Она едва заметно кивнула – знак того, что она позволяет зайти в свой мирок и даже прикоснуться к нему. Если подойти к ней без этого позволения, она расстроится и может агрессивно повести себя: расплакаться или даже ударить.
Я прикрыл за собой дверь и медленно подошёл к подоконнику. Тая неподвижно сидела с высоко задранным подбородком и выполняла свой постоянный ритуал: в правой руке она нежно держала своё левое запястье и водила большим пальцем в области пульса. Со стороны казалось, что она проверяет свой пульс. Эти действия она повторяла всегда. Я заметил, что она делала так даже во сне. Это что-то значило для неё. Что-то, что было важно только ей.

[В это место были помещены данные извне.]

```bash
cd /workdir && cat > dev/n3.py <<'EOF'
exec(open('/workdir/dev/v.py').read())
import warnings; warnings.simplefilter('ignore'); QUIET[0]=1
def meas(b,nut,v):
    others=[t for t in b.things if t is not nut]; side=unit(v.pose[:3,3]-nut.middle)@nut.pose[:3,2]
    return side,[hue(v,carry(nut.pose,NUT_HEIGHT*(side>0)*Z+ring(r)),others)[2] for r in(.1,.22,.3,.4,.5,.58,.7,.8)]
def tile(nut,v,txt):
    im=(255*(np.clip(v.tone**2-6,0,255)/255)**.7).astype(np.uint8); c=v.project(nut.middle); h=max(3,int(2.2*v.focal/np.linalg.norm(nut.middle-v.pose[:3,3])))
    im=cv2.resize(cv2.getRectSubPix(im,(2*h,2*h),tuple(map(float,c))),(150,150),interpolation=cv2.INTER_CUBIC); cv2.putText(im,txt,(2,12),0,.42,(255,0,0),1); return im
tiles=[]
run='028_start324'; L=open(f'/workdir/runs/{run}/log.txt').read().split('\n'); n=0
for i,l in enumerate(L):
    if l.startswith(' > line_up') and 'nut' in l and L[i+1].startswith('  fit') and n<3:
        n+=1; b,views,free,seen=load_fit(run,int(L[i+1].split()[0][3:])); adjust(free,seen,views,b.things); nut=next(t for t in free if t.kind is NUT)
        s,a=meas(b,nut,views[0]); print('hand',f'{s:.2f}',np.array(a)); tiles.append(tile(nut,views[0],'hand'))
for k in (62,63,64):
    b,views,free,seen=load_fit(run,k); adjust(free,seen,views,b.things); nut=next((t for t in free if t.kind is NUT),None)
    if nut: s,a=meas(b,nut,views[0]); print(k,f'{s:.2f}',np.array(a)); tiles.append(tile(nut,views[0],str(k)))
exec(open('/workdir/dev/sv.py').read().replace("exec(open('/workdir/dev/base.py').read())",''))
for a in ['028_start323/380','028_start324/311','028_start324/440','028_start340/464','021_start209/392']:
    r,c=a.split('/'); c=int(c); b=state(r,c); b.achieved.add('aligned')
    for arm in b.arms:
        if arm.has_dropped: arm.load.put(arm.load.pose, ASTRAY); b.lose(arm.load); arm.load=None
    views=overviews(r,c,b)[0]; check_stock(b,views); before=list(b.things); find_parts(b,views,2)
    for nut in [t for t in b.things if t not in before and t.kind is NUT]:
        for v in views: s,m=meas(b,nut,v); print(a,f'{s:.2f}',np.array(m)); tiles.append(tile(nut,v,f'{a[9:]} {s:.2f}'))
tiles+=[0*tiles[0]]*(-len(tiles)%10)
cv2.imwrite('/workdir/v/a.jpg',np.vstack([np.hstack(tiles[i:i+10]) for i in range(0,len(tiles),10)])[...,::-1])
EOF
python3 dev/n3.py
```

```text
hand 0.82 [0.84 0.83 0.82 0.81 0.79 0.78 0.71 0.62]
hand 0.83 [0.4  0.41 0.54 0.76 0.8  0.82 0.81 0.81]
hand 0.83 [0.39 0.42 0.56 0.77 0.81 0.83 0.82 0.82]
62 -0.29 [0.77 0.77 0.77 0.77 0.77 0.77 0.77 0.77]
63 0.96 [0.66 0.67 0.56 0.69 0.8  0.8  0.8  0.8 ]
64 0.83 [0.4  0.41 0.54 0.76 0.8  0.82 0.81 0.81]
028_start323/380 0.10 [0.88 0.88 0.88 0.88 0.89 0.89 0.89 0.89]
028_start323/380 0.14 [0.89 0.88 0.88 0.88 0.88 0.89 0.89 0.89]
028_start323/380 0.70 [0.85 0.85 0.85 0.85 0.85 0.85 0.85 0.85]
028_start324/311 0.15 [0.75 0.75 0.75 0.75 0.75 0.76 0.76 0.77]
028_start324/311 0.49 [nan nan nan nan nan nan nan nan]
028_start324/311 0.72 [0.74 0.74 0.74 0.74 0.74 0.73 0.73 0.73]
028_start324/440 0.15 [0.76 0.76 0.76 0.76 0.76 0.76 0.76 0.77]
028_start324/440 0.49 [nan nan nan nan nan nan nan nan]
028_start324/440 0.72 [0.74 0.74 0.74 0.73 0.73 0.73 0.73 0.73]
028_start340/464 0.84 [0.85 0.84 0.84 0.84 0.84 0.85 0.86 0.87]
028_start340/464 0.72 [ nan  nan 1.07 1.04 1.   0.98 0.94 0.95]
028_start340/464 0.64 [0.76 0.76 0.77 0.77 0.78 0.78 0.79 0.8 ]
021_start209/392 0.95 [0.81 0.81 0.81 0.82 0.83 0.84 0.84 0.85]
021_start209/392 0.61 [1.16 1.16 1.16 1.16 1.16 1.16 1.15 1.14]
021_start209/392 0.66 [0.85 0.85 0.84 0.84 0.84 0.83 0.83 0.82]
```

Однажды я спросил у неё, зачем она постоянно проверяет свой пульс. Тогда она впервые подняла на меня свои большие серые глаза. И впервые заговорила со мной. Она медленно протянула мне свою левую руку и прошептала: «Чувствуешь?» С её позволения я коснулся пальцем её пульса. «Чувствуешь? Тук-тук-тук…» – Ещё тише сказала она, как будто выдавая мне свою самую сокровенную тайну.
– Чувствуешь? – Прошептал я сейчас, в нашем общении это было кодовым словом. Только так я мог достучаться до её сознания.
– Тук-тук-тук… – Ответила мне она и посмотрела не на звёзды, а на меня. А в её больших серых глазах отражались те звёзды.
– Такое красивое небо. Тебе нравится?
Я понял, что её не стоит выводить из выдуманного мирка. Стоит получить её позволение, чтобы иногда заходить туда. Ей здесь хорошо и уютно. Здесь можно почувствовать её пульс – не услышать, а именно почувствовать.
Подушечками своих маленьких пальчиков она пыталась прочувствовать окружающий мир. А свои чувства выражала на бумаге, окуная эти пальчики в акварель. Так она разговаривала. Тая никогда не использовала чёрный цвет.
– Звёзды тук-тук-тук, – отвечала мне она.
Возможно, она считала звёзды, как считала и свой пульс. Я об этом ещё не спрашивал её. А она вряд ли ответит. Она особенная. Ведь с какой-то целью она меняет таблички на двери своей палаты каждый год. И это для неё важно.
– Когда звёзды уснут, ты тоже пойдёшь спать, пообещай мне, Тая, – заботливо попросил я.